Au Théâtre antique d'Arles faire jouer des musiciens en direct sur les photographies transforme les projections nocturnes en spectacle total. Minuscules sous l'écran de neuf mètres sur neuf, les instrumentistes accompagnent intelligemment les images montées par l'équipe de Coïncidence en servant le propos de chaque photographe ou orateur. Si les sons transforment leur sens, ils l'affinent et rythment la succession des plans devenus film dès lors qu'intervient le montage. Une image se suffit à elle-même, mais en les associant le réalisateur raconte une nouvelle histoire. La dramaturgie entre en scène. La projection implique une théâtralisation. Si une musique s'avère nécessaire, la jouer en direct répond à l'instantanéité de la photographie, tension magique d'un présent partagé.


Devant une foule si dense le silence n'existe pas. De nombreux orateurs savent tenir le public en haleine. D'autres profitent des ressources de la musique pour habiter les espaces muets. On évitera les redondances pour rechercher les complémentarités. Si l'illustration aplatit, l'analyse met en relief de nouvelles constructions. Rien n'est laissé au hasard dans l'inconnu. Impossible de plaquer non plus quoi que ce soit d'arbitraire sans casser l'ambiance. Rechercher toujours l'origine du monde. Chaque artiste a le sien. Le seul arbitre est le projet. Le sujet s'efface devant l'objet.

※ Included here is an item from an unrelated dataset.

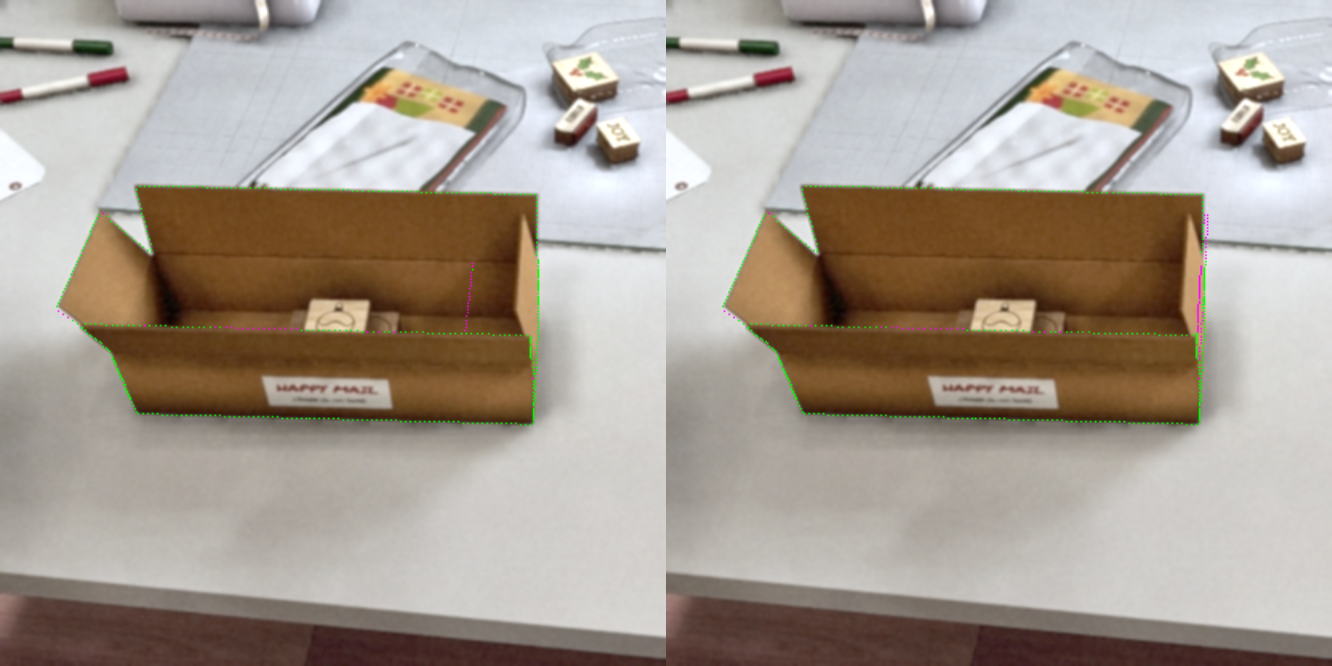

Hier soir l'agréable montage enregistré du Prix Leica Oskar Barnack ouvrait la deuxième Soirée des Rencontres de la Photographie. Suivaient les dix lauréats du Prix Découverte qu'accompagnait en direct Edward Perraud. Le percussionniste virtuose, qui avait moins de deux minutes pour encourager le travail de chacun, avait choisi de différencier chaque œuvre par une instrumentation ou un mode de jeu différent, avec l'obligation de les servir tous avec le même entrain. L'exercice de style faisait sens, magnifiant le propos de chaque photographe. Si samedi sera révélé le gagnant, celui de cette première partie était sans conteste le musicien !

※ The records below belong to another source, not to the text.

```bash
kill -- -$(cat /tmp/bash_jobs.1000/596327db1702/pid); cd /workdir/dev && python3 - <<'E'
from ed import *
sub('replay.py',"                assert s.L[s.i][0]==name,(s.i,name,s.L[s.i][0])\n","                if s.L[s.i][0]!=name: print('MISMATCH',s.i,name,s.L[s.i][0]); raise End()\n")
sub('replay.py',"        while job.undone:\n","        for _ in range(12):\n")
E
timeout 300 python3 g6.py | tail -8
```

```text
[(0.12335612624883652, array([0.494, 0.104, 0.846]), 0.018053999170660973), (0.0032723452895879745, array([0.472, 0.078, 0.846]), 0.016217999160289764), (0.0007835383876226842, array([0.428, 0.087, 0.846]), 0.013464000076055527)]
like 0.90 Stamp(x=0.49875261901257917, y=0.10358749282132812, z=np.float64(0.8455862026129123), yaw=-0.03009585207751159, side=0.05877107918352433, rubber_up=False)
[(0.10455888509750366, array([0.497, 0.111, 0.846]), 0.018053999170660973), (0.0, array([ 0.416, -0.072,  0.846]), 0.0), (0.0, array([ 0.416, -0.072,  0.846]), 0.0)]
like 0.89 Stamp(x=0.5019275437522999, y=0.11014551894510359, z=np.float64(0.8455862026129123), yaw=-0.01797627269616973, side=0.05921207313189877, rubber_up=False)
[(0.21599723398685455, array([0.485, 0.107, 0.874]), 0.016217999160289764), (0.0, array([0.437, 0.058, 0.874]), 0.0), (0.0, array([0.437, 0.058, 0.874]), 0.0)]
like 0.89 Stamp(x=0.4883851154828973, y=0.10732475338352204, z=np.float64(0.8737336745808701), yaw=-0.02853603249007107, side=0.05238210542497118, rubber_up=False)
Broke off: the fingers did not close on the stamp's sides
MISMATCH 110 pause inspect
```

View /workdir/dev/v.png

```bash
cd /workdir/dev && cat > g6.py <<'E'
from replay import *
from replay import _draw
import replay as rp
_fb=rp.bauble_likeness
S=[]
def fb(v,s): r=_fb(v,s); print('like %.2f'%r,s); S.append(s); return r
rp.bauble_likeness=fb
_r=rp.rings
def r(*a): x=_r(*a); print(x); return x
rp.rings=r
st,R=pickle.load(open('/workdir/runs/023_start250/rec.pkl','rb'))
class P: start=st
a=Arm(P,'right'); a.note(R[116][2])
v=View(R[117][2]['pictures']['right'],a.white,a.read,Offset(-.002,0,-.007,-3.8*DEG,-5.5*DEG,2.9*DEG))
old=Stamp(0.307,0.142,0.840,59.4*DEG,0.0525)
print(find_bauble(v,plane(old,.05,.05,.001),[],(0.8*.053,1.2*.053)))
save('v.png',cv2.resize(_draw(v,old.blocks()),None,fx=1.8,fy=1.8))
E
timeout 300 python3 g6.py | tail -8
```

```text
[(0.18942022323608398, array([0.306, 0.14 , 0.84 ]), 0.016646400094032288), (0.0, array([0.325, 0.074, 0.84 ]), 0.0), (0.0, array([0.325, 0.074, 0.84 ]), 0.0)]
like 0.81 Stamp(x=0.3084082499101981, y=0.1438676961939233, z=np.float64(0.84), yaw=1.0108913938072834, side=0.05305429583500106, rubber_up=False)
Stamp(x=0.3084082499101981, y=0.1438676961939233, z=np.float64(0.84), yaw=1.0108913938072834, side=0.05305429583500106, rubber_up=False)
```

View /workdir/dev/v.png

Après l'entr'acte Jean-Noël Jeanneney présenta les archives du journal L'Excelsior sur la guerre de 14. Magnifiques clichés loin des tranchées, privilégiant le contexte et l'arrière. L'accordéoniste Michèle Buirette soutint l'orateur avec une sensibilité rare, tout en nuances. Elle le suivait, anticipant parfois les mouvements du récit, le dynamisant par des montées discrètes de l'intensité, s'effaçant sous des effets de matière. Pour répondre à la précision des légendes énoncées ou aux traits d'humour spirituels de l'historien la musicienne choisit tantôt le rythme, tantôt une mélodie, voire le silence quand l'heure était trop grave.
Du jongleur ou de l'orfèvre le public sut saisir les facéties et les nuances qui servent avant tout les images, recréées par la magie des associations.